Galerie mit 31 Bildern: KISS - End of the Road Tour 2022 in FrankfurtDer Rahmen der KISS-Show war vergleichsweise intim. Wegen der kleineren Größe der Festhalle konnten die überdimensionalen aufblasbaren KISS-Figuren nicht neben der Bühne platziert werden, die obendrein etwas enger war. Doch für die Pyrotechnik blieb genug Platz, so dass um zehn vor neun mit einem großen Knall der Vorhang fiel: KISS schwebten mit ihrem Evergreen „Detroit Rock City“ von der Decke und brachten die Halle wortwörtlich auf Betriebstemperatur. Direkt danach schoben sie „Shout It Out Loud“ hinterher, bei dem sich die ganze Halle den Titel zu Herzen nahm.
Die Band präsentierte sich gut aufgelegt. Simmoms stapfte herum, dass ihm das Make-Up zerfloss. Paul Stanley klang gut wie lang nicht mehr. Gerade für Laien ist es müßig zu spekulieren, welche Teile der Show jetzt live sind, doch nach den in letzter Zeit erhobenen Vorwürfen nach Backing-Tracks schaut man der Band schon genauer auf die Finger. Manchmal liegen Effekte auf dem Gesang und Stanley erreicht an einigen Stellen unwahrscheinliche Höhen, was an einigen Stellen stutzig macht.
Auch KISS machen Fehler
Instrumental ist das Konzert aber viel lockerer. Gerade Eric Singer haut ein paar Male daneben und Stanley und Thayer greifen einige Male die falsche Akkorde. Allerdings werden keine Backingtracks genutzt, um den Sound voller zu machen, wenn es wegen Stanley Poserei nur eine Gitarre zu hören gibt, so dass die Band auch anno 2022 stellenweise wie eines der zehn besten Trios klingt.

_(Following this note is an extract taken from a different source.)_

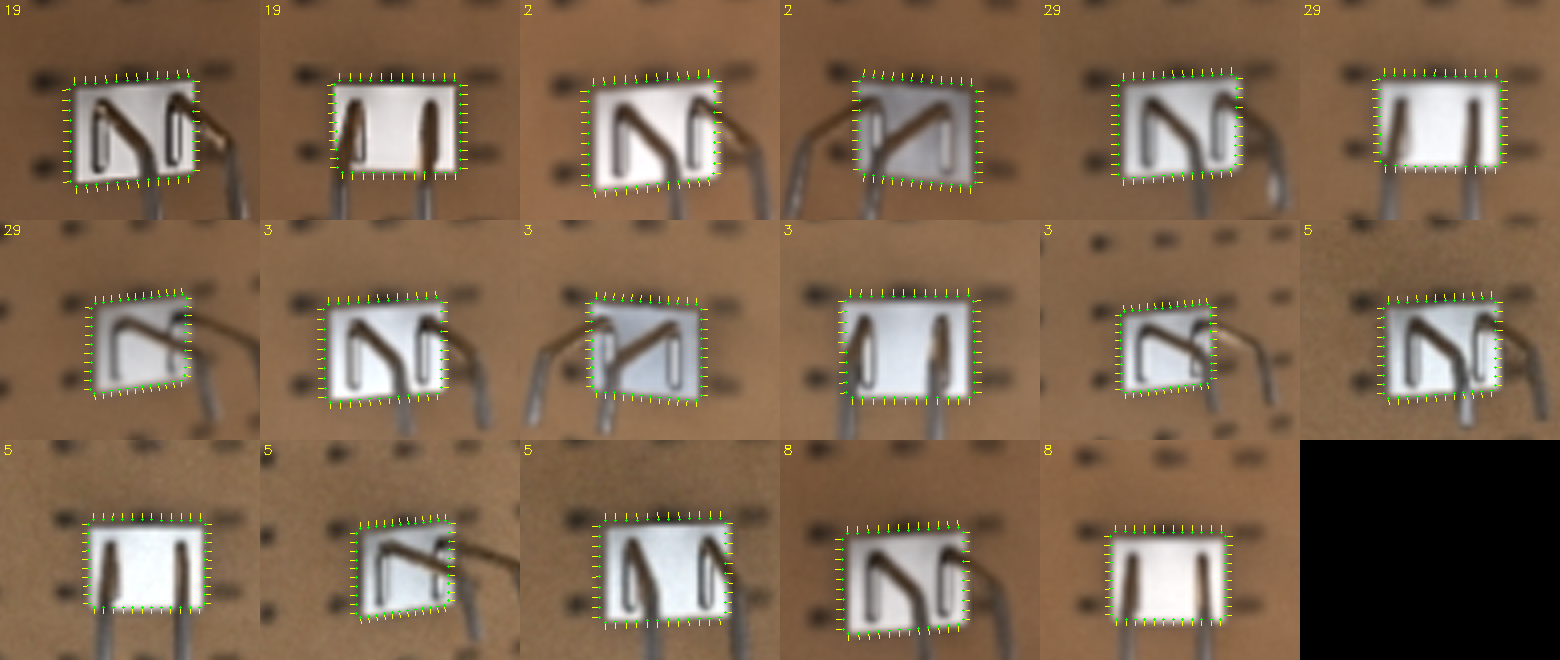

Dennoch entsteht nicht der Eindruck, dass die Band vor allem zum Posen gekommen ist.
Obwohl auf dem Programm nach Paul Stanley „old, older and the oldest stuff“ stand, gab es einige Änderungen im Vergleich zum letzten Deutschlandbesuch: Die Reihenfolge der Setlist wurde im Mittelteil verändert und anstelle von „Let Me Go Rock ‚N‘ Roll“ und „Crazy Crazy Nights“ kam die KISS Army nun in den Genuss von „Tears Are Falling“ und „Do You Love Me“.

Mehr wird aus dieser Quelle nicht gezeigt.